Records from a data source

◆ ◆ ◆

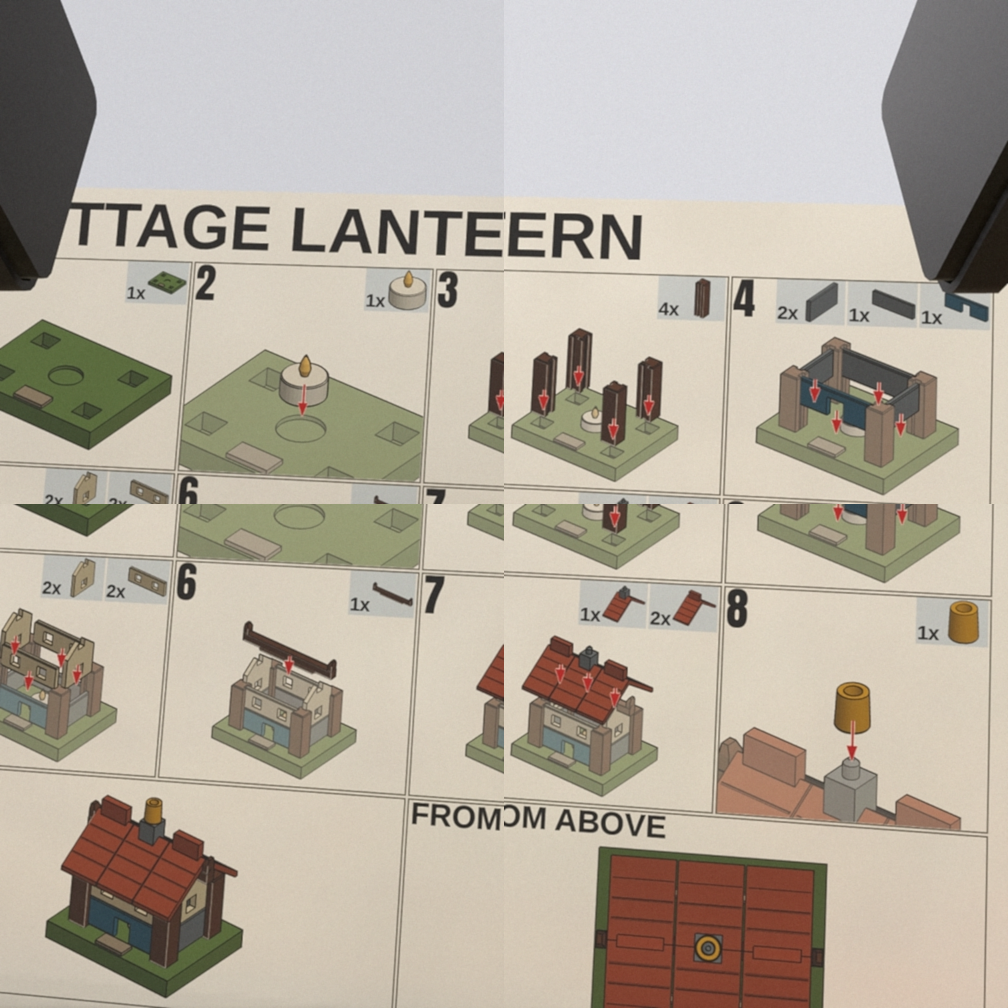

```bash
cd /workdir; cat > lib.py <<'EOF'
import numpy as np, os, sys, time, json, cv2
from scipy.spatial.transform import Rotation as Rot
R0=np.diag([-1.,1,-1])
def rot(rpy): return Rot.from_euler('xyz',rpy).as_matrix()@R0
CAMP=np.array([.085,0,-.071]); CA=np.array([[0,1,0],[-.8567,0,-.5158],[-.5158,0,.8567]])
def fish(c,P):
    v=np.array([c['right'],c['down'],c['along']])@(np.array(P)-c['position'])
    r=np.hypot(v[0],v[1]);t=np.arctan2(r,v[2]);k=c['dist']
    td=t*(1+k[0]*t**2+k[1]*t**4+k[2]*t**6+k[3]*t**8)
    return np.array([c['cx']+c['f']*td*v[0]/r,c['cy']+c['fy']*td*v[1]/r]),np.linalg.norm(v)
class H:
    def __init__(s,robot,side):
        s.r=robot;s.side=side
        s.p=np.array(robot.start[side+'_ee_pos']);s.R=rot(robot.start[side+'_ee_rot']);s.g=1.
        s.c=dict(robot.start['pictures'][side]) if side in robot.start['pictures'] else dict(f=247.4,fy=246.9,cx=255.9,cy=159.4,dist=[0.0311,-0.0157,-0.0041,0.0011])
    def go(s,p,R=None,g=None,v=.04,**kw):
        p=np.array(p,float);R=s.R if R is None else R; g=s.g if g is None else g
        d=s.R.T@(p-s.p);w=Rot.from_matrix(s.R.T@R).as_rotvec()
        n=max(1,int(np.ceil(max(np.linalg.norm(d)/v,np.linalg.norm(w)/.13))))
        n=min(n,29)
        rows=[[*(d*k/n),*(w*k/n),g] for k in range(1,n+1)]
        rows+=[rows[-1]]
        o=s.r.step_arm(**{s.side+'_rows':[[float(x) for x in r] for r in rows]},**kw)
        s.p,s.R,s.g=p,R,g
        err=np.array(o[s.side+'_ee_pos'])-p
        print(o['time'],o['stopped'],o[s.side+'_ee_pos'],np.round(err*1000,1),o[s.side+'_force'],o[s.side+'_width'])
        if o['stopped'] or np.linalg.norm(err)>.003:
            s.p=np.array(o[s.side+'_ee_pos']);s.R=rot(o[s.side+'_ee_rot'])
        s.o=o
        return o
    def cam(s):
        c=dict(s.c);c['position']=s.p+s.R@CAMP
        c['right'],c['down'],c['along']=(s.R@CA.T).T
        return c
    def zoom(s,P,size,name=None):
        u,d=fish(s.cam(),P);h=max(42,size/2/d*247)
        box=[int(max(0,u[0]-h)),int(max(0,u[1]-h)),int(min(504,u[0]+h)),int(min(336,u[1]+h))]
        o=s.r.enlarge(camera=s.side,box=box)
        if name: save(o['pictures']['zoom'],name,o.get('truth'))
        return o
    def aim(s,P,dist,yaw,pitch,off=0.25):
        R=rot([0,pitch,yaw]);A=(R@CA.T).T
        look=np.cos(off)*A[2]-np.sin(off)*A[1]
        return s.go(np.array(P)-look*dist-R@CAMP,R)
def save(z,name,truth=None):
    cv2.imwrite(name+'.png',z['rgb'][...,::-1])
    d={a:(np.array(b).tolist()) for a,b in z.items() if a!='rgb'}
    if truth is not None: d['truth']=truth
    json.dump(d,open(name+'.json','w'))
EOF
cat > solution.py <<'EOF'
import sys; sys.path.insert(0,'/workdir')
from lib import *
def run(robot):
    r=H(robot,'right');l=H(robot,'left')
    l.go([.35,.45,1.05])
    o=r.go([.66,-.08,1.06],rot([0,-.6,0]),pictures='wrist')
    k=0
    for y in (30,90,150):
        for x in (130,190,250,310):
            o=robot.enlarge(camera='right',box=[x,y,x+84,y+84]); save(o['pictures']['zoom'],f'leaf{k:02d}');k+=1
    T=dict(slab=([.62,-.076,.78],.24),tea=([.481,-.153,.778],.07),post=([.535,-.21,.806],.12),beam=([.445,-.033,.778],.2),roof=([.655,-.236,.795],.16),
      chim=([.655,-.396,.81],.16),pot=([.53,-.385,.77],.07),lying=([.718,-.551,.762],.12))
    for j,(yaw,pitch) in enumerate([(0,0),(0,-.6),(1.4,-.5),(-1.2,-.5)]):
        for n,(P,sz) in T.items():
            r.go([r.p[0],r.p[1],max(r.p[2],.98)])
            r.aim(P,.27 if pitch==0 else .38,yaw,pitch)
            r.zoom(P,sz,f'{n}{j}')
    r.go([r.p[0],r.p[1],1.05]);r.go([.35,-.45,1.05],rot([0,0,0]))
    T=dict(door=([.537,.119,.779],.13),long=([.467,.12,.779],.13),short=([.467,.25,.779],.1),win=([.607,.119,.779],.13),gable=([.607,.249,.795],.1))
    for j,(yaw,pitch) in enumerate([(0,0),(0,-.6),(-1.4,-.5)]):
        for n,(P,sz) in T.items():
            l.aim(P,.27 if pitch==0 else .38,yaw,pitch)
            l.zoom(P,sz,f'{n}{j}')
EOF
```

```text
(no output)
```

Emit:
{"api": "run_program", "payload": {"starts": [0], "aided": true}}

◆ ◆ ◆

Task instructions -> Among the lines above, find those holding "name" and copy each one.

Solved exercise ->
    def zoom(s,P,size,name=None):
        if name: save(o['pictures']['zoom'],name,o.get('truth'))
def save(z,name,truth=None):
    cv2.imwrite(name+'.png',z['rgb'][...,::-1])
    json.dump(d,open(name+'.json','w'))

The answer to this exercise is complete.